Informati dall'avvocato Federico Olivo, uno dei difensori della Shalabayeva, gli uomini del Cir elencano il 4 di giugno alla Farnesina tutti i problemi seri a cui il governo italiano sta per andare incontro e con cui poi si è dovuto confrontare nelle settimane successive: «Come è noto, il marito della signora, Mukhtar Ablyazov, è stato una delle voci di opposizione più conosciute in Kazakhstan, ha fondato il movimento di opposizione Democratic Choice. In esilio da anni è riconosciuto rifugiato nel Regno Unito ha dato l'annuncio preoccupato del rimpatrio della moglie e della figlia attraverso il web».

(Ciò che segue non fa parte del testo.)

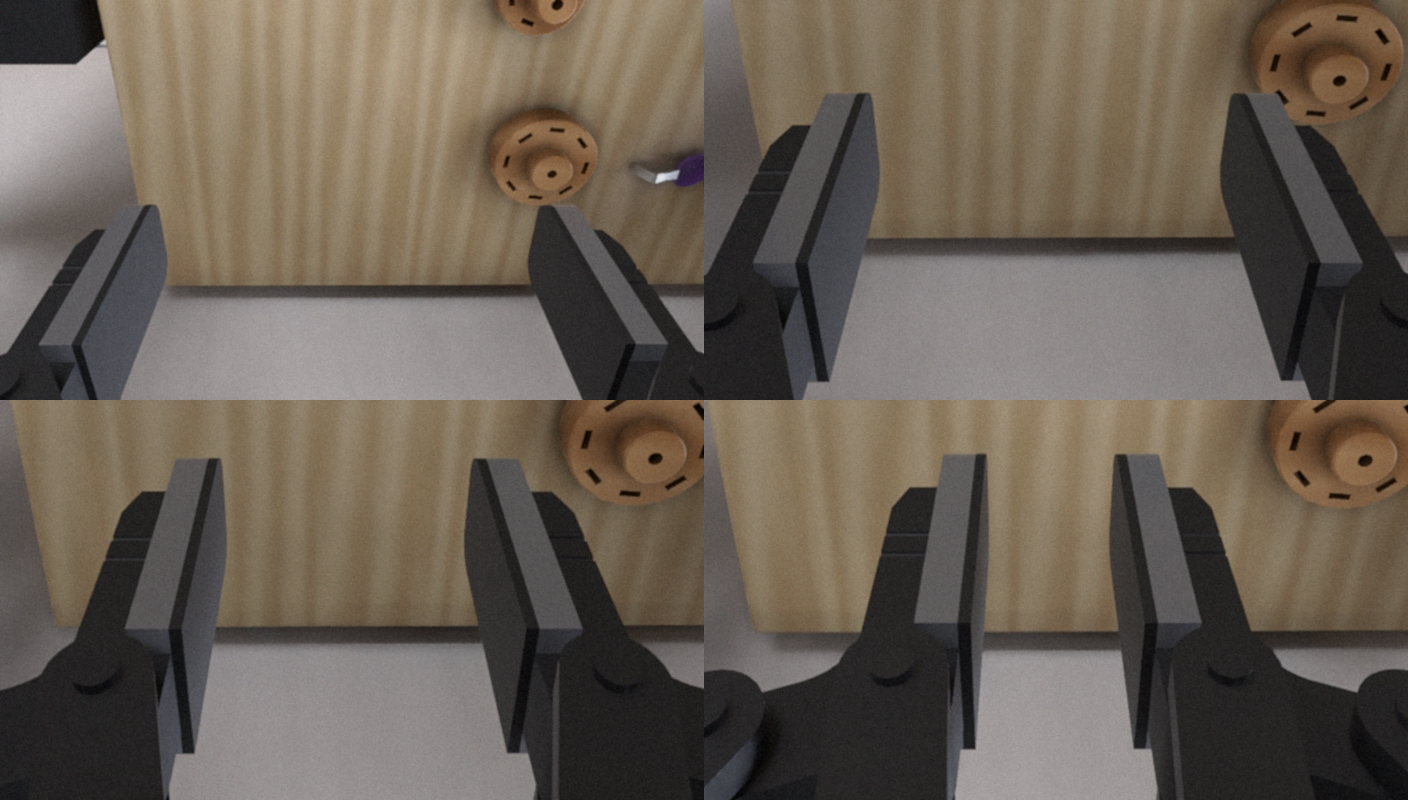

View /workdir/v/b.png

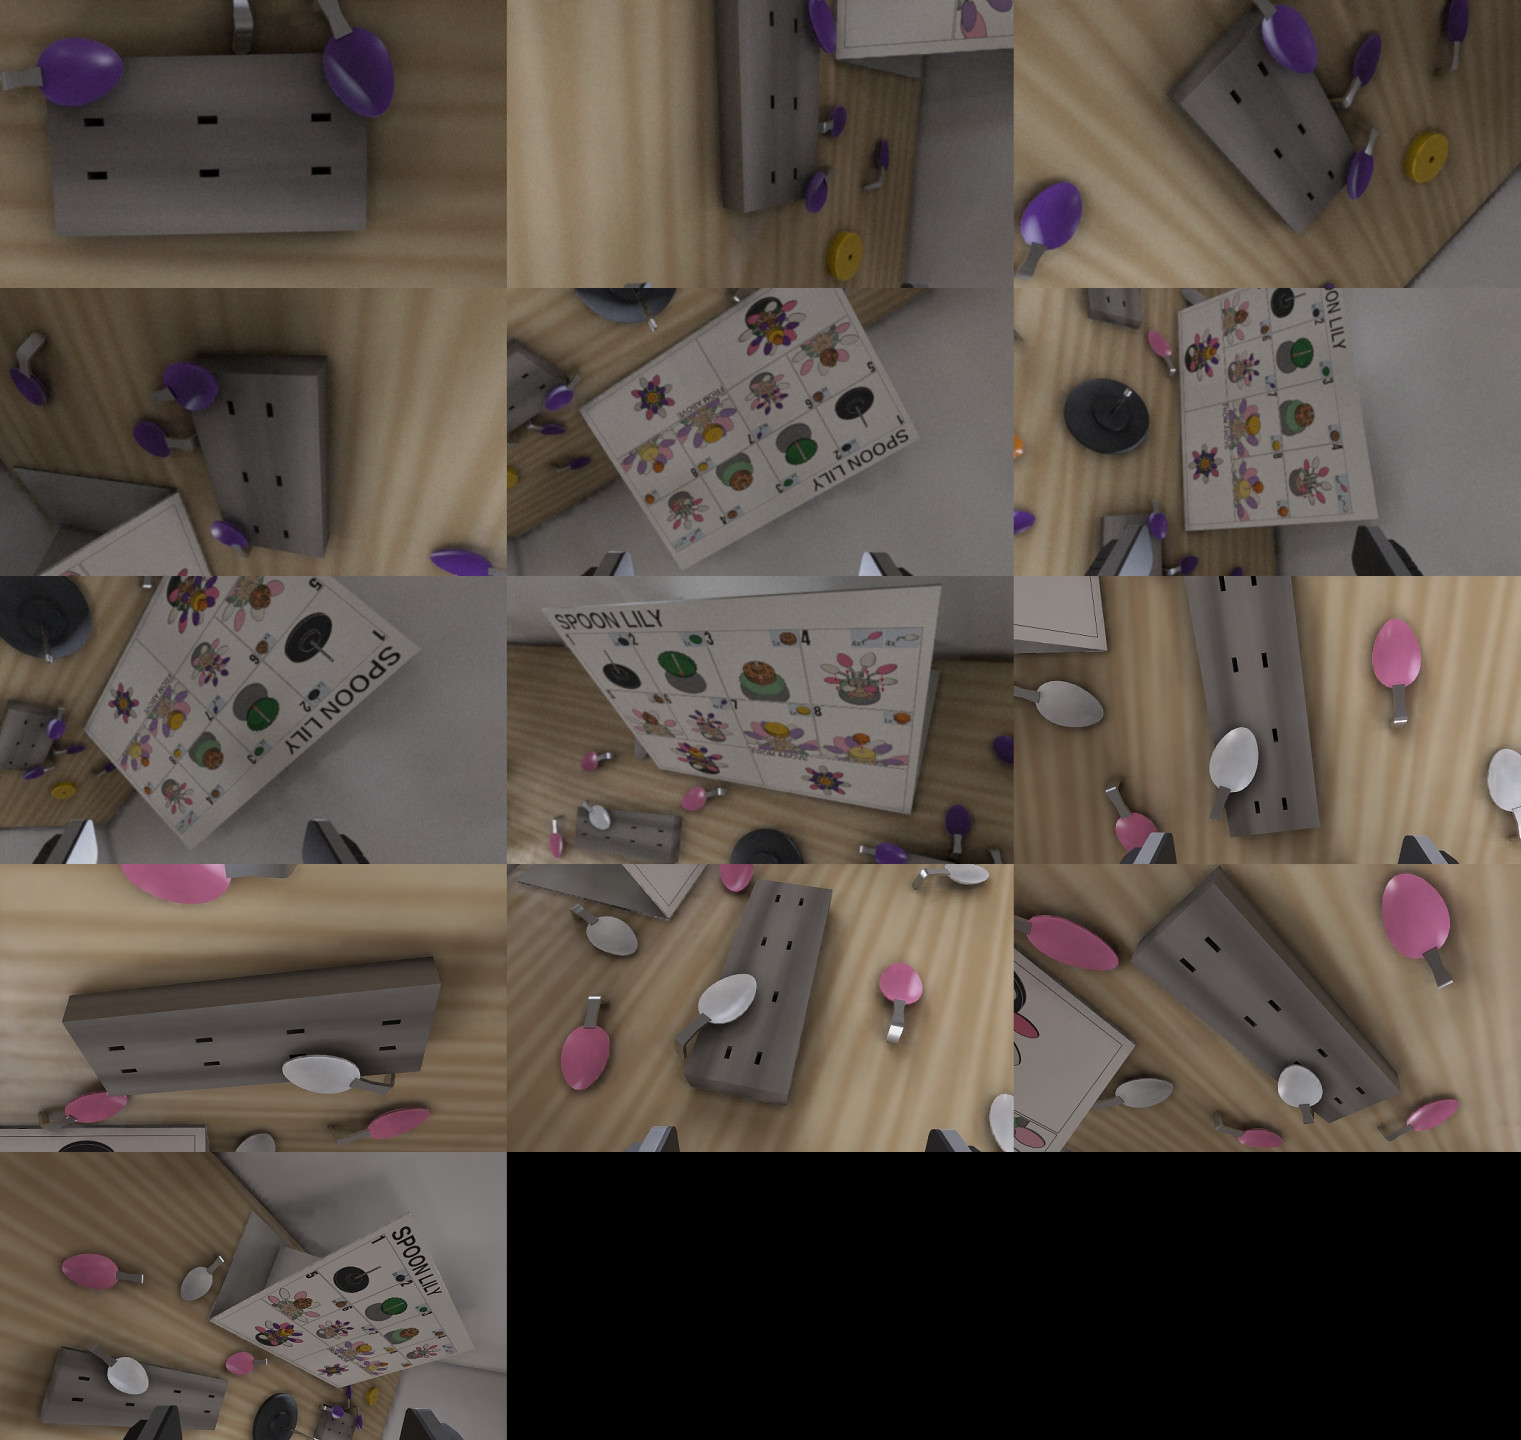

Il Cir solleva anche la possibilità che l'Italia con la sua condotta nei confronti della moglie di Ablyazov abbia «violato anche la Convenzione europea dei diritti dell'uomo che prevede che nessuno può essere respinto o espulso verso un paese in cui rischia di essere sottoposto a trattamenti disumani o degradanti».